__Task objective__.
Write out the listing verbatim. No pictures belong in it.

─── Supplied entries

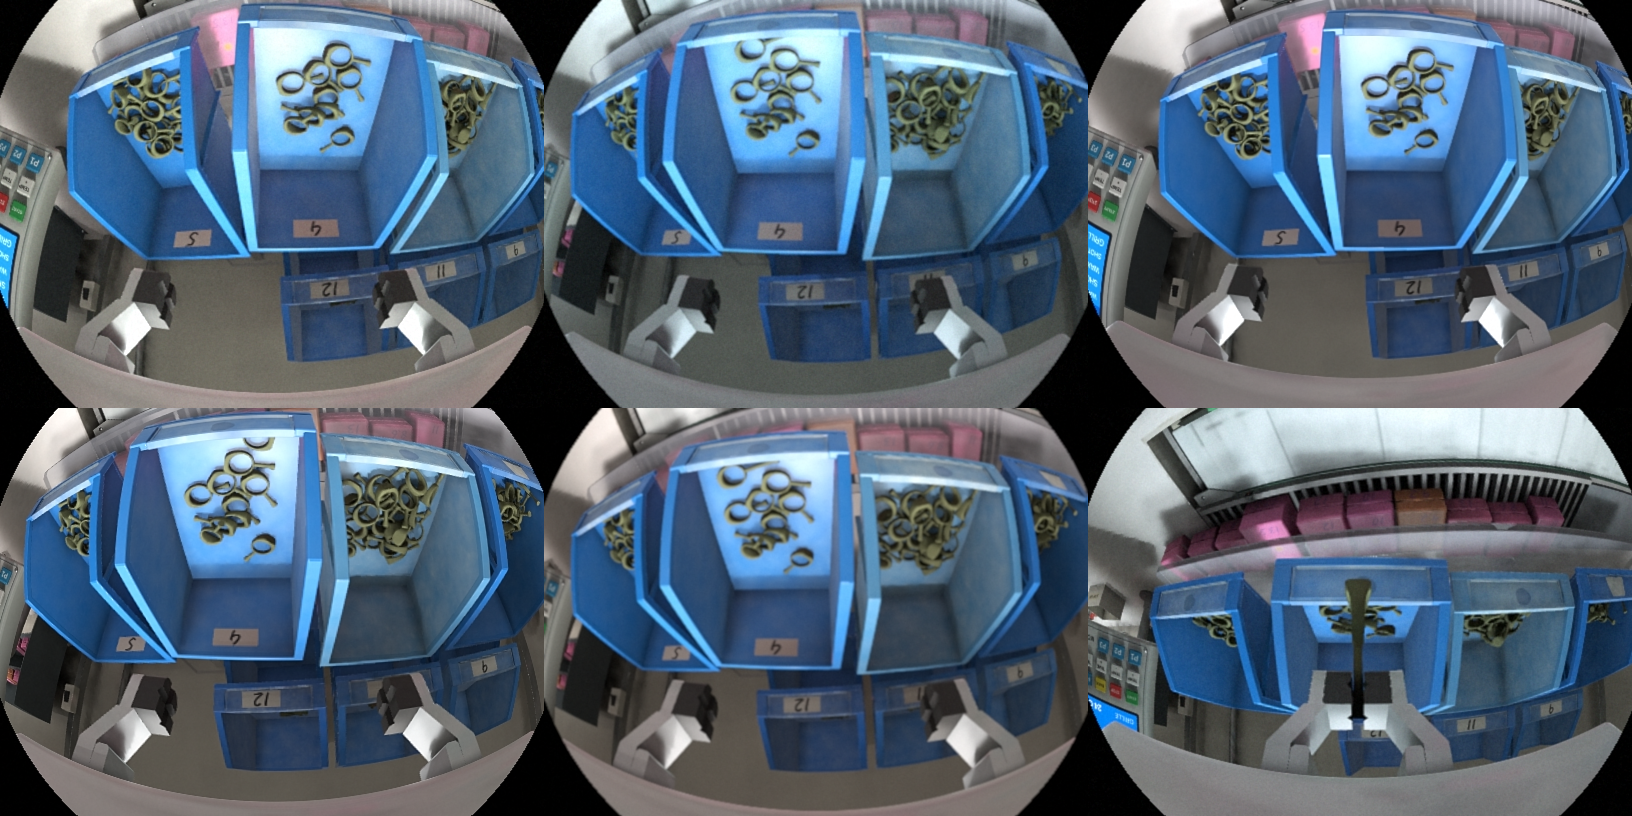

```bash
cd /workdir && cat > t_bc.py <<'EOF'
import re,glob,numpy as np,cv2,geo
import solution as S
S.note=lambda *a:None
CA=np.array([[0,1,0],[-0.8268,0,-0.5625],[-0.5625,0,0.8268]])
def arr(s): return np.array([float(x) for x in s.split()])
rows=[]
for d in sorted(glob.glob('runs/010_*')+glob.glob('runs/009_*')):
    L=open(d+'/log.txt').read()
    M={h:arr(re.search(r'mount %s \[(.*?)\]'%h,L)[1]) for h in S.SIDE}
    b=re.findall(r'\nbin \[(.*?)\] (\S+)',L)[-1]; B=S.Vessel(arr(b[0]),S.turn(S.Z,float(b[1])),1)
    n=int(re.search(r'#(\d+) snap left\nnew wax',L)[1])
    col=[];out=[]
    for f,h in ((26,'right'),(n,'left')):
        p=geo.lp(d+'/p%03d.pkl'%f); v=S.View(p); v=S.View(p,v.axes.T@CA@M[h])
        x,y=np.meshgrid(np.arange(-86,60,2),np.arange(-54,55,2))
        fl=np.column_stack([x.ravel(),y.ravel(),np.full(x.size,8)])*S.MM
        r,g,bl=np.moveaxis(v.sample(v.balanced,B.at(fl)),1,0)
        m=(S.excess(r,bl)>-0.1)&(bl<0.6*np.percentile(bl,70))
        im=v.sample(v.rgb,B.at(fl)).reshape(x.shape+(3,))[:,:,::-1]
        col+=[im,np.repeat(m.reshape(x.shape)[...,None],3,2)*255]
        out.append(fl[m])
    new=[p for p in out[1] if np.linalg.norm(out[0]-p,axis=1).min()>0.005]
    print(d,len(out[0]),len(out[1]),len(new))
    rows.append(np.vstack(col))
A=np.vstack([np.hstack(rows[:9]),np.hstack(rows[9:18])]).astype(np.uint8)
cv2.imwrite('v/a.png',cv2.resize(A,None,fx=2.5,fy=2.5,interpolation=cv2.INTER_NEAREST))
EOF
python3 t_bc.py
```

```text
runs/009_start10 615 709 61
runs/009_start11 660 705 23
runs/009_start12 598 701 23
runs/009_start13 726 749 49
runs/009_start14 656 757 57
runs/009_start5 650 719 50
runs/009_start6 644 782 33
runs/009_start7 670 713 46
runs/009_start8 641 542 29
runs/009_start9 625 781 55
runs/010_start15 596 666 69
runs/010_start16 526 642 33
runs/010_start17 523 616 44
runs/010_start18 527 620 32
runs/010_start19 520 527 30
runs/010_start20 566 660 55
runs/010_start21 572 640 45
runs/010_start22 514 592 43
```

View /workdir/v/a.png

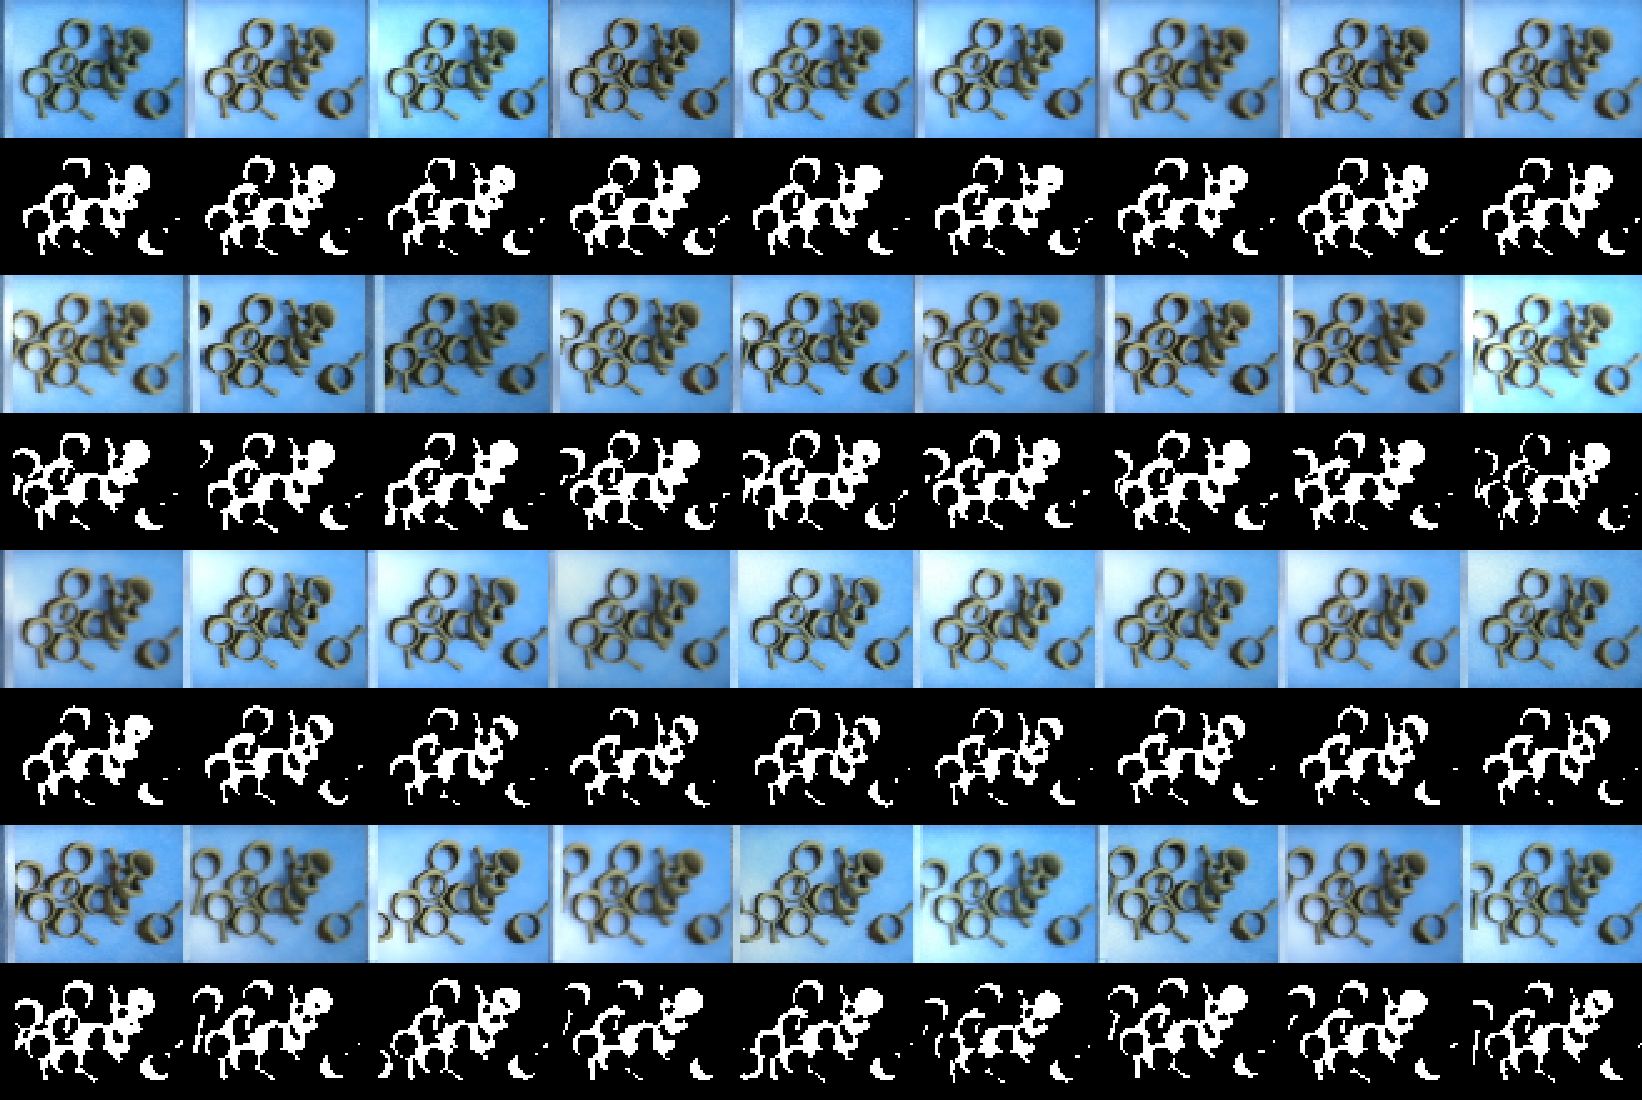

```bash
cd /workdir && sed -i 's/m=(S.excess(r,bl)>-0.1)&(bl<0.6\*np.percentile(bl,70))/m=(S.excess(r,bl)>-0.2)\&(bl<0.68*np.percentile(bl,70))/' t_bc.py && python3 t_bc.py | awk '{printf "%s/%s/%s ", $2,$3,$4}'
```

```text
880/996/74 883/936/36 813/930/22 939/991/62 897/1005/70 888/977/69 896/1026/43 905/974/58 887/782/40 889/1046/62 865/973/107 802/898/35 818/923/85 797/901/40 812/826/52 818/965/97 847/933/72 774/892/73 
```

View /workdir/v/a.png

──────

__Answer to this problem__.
```bash
cd /workdir && cat > t_bc.py <<'EOF'
import re,glob,numpy as np,cv2,geo
import solution as S
S.note=lambda *a:None
CA=np.array([[0,1,0],[-0.8268,0,-0.5625],[-0.5625,0,0.8268]])
def arr(s): return np.array([float(x) for x in s.split()])
rows=[]
for d in sorted(glob.glob('runs/010_*')+glob.glob('runs/009_*')):
    L=open(d+'/log.txt').read()
    M={h:arr(re.search(r'mount %s \[(.*?)\]'%h,L)[1]) for h in S.SIDE}
    b=re.findall(r'\nbin \[(.*?)\] (\S+)',L)[-1]; B=S.Vessel(arr(b[0]),S.turn(S.Z,float(b[1])),1)
    n=int(re.search(r'#(\d+) snap left\nnew wax',L)[1])
    col=[];out=[]
    for f,h in ((26,'right'),(n,'left')):
        p=geo.lp(d+'/p%03d.pkl'%f); v=S.View(p); v=S.View(p,v.axes.T@CA@M[h])
        x,y=np.meshgrid(np.arange(-86,60,2),np.arange(-54,55,2))
        fl=np.column_stack([x.ravel(),y.ravel(),np.full(x.size,8)])*S.MM
        r,g,bl=np.moveaxis(v.sample(v.balanced,B.at(fl)),1,0)
        m=(S.excess(r,bl)>-0.1)&(bl<0.6*np.percentile(bl,70))
        im=v.sample(v.rgb,B.at(fl)).reshape(x.shape+(3,))[:,:,::-1]
        col+=[im,np.repeat(m.reshape(x.shape)[...,None],3,2)*255]
        out.append(fl[m])
    new=[p for p in out[1] if np.linalg.norm(out[0]-p,axis=1).min()>0.005]
    print(d,len(out[0]),len(out[1]),len(new))
    rows.append(np.vstack(col))
A=np.vstack([np.hstack(rows[:9]),np.hstack(rows[9:18])]).astype(np.uint8)
cv2.imwrite('v/a.png',cv2.resize(A,None,fx=2.5,fy=2.5,interpolation=cv2.INTER_NEAREST))
EOF
python3 t_bc.py
```

```text
runs/009_start10 615 709 61
runs/009_start11 660 705 23
runs/009_start12 598 701 23
runs/009_start13 726 749 49
runs/009_start14 656 757 57
runs/009_start5 650 719 50
runs/009_start6 644 782 33
runs/009_start7 670 713 46
runs/009_start8 641 542 29
runs/009_start9 625 781 55
runs/010_start15 596 666 69
runs/010_start16 526 642 33
runs/010_start17 523 616 44
runs/010_start18 527 620 32
runs/010_start19 520 527 30
runs/010_start20 566 660 55
runs/010_start21 572 640 45
runs/010_start22 514 592 43
```

View /workdir/v/a.png


```bash
cd /workdir && sed -i 's/m=(S.excess(r,bl)>-0.1)&(bl<0.6\*np.percentile(bl,70))/m=(S.excess(r,bl)>-0.2)\&(bl<0.68*np.percentile(bl,70))/' t_bc.py && python3 t_bc.py | awk '{printf "%s/%s/%s ", $2,$3,$4}'
```

```text
880/996/74 883/936/36 813/930/22 939/991/62 897/1005/70 888/977/69 896/1026/43 905/974/58 887/782/40 889/1046/62 865/973/107 802/898/35 818/923/85 797/901/40 812/826/52 818/965/97 847/933/72 774/892/73 
```

View /workdir/v/a.png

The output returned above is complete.